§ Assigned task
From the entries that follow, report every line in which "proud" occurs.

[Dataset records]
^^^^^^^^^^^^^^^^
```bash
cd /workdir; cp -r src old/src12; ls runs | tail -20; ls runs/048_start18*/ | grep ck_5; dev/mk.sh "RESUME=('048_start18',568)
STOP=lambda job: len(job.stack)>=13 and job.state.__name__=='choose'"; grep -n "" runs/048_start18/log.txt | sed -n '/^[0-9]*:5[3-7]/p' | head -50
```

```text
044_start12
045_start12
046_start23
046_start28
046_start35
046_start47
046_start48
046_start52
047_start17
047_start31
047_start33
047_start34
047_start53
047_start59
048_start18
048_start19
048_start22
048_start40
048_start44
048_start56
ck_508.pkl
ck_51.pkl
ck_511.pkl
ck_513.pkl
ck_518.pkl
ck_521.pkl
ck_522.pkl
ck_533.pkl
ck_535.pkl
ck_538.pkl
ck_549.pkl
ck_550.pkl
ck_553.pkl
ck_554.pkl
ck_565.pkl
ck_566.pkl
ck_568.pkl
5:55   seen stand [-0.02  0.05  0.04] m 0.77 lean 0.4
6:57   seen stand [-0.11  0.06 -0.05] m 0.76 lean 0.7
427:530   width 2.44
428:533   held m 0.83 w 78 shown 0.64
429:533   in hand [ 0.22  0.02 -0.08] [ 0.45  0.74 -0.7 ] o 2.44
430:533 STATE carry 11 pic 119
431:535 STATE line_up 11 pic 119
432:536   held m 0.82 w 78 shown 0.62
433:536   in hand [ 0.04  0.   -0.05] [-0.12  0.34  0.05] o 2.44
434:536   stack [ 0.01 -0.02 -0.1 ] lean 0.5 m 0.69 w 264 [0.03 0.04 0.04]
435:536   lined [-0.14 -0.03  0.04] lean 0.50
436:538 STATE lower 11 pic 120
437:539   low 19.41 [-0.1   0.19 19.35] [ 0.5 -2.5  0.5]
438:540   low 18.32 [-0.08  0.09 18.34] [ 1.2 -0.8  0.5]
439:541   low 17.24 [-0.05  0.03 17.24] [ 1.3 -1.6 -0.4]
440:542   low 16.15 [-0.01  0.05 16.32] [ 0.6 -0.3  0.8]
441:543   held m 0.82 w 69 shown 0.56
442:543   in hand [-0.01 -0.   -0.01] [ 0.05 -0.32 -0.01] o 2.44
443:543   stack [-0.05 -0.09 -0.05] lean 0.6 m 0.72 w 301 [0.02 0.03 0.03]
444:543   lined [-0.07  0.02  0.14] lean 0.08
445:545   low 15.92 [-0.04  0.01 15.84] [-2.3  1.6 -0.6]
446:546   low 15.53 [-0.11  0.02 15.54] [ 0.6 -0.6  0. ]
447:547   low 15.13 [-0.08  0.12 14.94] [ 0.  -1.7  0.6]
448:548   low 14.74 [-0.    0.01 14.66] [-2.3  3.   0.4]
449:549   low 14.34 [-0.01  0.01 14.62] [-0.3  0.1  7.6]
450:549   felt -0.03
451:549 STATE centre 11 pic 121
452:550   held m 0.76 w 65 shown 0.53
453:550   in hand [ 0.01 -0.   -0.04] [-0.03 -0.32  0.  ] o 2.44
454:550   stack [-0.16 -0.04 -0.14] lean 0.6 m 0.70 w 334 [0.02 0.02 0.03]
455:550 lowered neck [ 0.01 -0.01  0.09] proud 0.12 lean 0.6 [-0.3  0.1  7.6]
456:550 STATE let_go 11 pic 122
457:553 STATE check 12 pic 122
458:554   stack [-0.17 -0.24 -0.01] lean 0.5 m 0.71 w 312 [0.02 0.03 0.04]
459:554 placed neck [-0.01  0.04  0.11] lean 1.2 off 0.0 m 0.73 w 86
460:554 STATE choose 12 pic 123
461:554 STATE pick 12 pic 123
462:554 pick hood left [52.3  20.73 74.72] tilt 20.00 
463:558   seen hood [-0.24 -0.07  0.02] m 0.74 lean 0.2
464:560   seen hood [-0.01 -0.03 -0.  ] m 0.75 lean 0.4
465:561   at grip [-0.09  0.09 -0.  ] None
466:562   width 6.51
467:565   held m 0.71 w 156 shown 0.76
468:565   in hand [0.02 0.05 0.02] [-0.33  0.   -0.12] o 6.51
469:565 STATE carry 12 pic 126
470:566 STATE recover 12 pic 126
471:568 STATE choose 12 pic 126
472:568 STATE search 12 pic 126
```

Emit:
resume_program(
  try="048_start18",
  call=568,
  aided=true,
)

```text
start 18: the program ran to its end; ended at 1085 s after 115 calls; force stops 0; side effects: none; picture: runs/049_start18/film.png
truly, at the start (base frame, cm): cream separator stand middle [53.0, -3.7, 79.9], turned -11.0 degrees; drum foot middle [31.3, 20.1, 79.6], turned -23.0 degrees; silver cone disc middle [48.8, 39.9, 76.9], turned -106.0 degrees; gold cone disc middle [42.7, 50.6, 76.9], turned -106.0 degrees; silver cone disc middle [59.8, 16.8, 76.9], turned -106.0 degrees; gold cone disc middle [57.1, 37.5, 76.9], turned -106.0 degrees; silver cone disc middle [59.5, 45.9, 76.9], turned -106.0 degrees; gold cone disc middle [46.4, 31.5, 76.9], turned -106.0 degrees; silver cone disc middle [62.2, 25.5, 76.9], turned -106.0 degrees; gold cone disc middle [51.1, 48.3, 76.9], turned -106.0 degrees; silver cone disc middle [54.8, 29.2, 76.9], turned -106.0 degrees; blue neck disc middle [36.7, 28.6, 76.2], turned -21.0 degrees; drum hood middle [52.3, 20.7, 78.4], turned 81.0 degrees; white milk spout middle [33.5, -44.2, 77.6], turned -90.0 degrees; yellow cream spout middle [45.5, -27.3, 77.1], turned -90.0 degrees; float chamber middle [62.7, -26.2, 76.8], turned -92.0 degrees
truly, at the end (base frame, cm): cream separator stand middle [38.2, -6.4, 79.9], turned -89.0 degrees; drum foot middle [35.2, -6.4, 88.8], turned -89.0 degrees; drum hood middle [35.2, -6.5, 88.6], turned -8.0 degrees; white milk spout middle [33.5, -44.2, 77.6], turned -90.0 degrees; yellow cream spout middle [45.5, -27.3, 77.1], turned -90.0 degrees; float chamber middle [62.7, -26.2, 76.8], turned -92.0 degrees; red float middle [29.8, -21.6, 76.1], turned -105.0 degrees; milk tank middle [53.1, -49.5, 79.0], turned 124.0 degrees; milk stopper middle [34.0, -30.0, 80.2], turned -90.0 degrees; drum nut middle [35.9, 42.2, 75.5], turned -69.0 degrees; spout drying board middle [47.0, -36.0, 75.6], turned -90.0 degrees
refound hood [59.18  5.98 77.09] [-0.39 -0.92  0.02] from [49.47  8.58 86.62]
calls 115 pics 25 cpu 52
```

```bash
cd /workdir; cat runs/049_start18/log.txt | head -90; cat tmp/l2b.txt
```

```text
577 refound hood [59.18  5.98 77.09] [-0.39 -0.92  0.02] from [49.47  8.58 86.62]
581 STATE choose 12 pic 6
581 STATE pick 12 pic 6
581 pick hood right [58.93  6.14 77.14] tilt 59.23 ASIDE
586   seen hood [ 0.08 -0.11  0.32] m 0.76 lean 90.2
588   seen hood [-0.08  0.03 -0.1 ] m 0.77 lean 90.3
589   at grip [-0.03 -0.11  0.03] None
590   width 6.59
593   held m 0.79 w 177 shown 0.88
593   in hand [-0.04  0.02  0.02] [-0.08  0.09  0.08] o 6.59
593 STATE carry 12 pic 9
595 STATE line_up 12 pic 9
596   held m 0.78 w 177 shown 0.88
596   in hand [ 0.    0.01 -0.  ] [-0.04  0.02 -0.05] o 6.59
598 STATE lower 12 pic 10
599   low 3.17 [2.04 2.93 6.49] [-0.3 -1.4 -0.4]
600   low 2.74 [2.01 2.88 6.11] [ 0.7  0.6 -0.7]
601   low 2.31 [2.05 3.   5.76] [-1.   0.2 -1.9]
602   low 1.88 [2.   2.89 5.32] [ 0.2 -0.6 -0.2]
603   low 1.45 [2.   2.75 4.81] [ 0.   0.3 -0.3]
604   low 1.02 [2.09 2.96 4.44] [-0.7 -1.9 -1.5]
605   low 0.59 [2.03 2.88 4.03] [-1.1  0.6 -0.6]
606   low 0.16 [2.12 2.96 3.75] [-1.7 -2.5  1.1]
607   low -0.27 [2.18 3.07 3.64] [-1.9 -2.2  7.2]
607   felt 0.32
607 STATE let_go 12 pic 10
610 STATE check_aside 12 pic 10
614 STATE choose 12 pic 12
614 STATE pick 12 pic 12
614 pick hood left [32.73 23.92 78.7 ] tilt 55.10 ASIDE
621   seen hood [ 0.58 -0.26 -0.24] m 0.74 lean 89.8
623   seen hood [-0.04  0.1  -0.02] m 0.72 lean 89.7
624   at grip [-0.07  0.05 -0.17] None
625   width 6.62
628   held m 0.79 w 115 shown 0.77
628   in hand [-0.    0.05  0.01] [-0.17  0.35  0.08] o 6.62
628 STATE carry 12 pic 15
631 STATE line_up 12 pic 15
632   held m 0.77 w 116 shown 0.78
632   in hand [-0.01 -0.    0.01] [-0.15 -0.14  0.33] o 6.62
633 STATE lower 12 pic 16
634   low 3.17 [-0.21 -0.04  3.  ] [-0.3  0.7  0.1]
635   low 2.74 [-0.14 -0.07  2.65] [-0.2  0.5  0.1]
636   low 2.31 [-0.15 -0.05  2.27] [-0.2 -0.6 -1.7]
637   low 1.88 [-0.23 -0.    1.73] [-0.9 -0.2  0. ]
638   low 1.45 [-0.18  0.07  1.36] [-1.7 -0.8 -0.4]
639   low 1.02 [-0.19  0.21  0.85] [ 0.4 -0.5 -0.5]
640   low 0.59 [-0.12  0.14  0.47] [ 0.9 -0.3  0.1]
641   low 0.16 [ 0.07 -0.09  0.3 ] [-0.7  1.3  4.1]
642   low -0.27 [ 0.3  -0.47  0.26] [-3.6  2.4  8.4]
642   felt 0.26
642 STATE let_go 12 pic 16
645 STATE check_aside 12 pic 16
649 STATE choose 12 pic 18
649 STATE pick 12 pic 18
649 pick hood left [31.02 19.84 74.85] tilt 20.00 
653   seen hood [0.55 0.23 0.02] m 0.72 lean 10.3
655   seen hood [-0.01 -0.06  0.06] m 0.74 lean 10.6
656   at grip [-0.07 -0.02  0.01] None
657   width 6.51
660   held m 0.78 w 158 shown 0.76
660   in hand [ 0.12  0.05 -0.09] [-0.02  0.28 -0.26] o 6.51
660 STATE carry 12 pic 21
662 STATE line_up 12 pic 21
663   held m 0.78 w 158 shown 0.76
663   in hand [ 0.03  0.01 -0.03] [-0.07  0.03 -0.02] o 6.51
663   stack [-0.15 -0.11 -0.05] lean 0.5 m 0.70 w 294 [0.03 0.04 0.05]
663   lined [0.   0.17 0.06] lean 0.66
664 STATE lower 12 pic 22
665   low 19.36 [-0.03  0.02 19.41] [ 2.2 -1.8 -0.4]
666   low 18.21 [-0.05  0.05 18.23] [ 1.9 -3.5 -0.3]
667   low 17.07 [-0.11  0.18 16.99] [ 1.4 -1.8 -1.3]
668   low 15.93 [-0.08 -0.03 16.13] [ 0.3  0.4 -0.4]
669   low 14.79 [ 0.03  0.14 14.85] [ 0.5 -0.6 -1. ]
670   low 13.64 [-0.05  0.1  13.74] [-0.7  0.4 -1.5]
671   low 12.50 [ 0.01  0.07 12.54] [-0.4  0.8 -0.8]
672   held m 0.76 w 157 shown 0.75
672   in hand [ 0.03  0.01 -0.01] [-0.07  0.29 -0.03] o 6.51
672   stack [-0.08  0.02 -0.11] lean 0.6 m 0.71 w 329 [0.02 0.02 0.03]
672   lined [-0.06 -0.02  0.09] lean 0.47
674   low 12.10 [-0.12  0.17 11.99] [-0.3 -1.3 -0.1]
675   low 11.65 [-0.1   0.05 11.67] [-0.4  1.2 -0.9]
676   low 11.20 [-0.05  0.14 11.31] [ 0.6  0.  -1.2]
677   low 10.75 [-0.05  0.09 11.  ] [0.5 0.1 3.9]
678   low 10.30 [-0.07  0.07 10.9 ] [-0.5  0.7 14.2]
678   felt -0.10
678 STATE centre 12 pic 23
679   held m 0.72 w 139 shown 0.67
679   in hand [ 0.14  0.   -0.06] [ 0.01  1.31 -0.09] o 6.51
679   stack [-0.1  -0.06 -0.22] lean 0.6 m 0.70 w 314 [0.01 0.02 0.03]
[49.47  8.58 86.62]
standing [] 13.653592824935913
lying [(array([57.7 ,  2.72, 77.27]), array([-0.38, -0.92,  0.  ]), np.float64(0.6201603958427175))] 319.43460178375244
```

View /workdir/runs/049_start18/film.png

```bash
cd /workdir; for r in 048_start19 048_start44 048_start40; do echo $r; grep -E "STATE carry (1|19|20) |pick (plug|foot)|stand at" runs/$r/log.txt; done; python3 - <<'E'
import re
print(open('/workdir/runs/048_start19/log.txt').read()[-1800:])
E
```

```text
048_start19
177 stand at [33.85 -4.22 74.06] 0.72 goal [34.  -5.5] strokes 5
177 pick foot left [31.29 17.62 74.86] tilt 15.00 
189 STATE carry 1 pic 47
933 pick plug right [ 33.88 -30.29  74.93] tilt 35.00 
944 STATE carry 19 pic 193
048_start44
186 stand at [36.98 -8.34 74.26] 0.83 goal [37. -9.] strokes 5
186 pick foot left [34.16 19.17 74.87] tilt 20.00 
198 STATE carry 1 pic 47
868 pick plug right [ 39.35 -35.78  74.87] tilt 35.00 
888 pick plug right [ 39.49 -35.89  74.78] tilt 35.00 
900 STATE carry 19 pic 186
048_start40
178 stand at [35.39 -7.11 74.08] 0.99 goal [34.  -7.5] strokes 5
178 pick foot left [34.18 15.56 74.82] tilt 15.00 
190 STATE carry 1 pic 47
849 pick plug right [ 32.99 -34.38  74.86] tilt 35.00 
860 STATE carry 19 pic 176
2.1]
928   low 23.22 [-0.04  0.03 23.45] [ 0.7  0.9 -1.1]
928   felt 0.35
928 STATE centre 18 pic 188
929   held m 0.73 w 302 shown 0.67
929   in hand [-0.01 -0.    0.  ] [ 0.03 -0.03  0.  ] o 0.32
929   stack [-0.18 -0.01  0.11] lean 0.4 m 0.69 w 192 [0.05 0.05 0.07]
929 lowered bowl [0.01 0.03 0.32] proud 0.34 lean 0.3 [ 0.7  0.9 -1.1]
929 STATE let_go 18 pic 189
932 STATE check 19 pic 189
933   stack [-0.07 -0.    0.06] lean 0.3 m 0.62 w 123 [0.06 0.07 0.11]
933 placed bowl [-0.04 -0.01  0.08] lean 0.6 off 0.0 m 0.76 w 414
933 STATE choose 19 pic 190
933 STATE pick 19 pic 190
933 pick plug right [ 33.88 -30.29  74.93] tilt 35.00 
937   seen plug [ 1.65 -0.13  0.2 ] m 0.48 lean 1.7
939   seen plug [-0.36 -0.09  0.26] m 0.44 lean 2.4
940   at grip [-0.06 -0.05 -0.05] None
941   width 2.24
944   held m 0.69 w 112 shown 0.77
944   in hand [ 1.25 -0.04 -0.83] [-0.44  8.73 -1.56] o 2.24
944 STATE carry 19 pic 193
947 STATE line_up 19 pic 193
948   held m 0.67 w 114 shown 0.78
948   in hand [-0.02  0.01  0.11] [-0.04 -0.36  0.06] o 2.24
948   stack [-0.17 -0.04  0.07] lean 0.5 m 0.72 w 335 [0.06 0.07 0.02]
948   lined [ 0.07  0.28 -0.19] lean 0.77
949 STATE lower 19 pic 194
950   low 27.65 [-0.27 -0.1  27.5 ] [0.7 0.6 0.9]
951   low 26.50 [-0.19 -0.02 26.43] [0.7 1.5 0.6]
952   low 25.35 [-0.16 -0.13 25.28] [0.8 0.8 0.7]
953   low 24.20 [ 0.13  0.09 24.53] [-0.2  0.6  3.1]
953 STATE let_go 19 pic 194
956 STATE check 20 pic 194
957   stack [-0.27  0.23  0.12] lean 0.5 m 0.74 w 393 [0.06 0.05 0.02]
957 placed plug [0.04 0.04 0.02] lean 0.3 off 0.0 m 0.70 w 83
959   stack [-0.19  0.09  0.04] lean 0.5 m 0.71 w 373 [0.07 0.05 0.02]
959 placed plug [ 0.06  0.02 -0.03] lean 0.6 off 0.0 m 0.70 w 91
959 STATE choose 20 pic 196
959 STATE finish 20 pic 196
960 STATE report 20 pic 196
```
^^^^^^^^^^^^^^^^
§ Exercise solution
455:550 lowered neck [ 0.01 -0.01  0.09] proud 0.12 lean 0.6 [-0.3  0.1  7.6]
929 lowered bowl [0.01 0.03 0.32] proud 0.34 lean 0.3 [ 0.7  0.9 -1.1]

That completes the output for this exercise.